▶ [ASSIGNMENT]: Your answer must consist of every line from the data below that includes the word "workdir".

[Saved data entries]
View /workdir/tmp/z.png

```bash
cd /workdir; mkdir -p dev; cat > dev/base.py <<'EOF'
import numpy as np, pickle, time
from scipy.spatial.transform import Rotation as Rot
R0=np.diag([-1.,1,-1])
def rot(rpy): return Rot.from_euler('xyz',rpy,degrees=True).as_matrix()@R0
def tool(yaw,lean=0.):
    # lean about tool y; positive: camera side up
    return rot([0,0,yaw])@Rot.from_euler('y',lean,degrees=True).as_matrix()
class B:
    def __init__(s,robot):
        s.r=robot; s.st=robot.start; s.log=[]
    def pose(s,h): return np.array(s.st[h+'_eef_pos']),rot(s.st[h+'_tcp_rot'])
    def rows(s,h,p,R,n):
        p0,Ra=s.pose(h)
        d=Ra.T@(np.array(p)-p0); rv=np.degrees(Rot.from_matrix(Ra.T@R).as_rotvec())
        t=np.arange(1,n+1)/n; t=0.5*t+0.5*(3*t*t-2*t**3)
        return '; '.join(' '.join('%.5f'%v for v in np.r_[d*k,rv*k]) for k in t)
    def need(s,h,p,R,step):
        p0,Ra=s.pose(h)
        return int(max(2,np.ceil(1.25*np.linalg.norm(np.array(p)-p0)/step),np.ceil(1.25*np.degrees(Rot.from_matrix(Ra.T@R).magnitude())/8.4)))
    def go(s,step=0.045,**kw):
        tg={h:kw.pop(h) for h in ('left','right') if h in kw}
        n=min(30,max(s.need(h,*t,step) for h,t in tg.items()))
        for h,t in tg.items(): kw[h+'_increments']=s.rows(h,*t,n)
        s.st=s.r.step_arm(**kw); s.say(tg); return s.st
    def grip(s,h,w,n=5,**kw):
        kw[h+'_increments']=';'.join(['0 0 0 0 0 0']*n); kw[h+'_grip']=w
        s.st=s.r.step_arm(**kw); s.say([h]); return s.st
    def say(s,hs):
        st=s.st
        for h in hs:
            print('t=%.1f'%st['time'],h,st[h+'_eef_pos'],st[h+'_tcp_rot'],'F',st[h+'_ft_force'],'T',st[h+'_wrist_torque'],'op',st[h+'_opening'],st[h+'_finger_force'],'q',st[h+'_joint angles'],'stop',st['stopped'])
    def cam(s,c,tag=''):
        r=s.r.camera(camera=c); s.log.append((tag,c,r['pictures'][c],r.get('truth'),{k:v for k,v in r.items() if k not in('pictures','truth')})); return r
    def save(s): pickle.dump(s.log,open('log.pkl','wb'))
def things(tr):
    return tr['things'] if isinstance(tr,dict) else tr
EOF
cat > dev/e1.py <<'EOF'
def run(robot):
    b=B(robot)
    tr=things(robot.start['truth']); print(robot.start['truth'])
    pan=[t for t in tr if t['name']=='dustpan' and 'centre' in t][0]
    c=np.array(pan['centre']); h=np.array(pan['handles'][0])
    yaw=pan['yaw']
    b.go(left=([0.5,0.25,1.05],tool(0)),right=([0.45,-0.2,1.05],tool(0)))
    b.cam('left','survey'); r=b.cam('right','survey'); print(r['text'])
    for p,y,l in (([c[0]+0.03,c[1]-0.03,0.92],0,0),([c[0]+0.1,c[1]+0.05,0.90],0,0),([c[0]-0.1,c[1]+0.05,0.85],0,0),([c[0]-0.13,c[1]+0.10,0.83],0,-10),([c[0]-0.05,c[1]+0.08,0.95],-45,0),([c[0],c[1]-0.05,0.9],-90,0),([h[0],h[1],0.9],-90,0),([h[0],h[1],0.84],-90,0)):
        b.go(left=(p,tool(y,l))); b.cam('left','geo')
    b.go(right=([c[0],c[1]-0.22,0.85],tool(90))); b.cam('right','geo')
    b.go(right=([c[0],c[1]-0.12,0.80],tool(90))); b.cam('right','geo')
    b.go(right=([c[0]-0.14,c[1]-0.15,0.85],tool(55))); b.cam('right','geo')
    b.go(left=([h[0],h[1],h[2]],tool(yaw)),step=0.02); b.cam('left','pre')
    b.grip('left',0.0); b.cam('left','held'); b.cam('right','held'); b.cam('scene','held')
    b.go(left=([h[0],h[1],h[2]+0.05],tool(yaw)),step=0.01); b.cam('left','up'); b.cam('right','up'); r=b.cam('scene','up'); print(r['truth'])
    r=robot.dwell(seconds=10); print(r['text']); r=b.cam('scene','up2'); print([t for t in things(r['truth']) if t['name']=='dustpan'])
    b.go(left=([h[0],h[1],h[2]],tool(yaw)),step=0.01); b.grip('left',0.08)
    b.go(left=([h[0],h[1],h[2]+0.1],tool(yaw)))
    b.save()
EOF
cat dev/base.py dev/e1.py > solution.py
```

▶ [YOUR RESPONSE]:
View /workdir/tmp/z.png
cd /workdir; mkdir -p dev; cat > dev/base.py <<'EOF'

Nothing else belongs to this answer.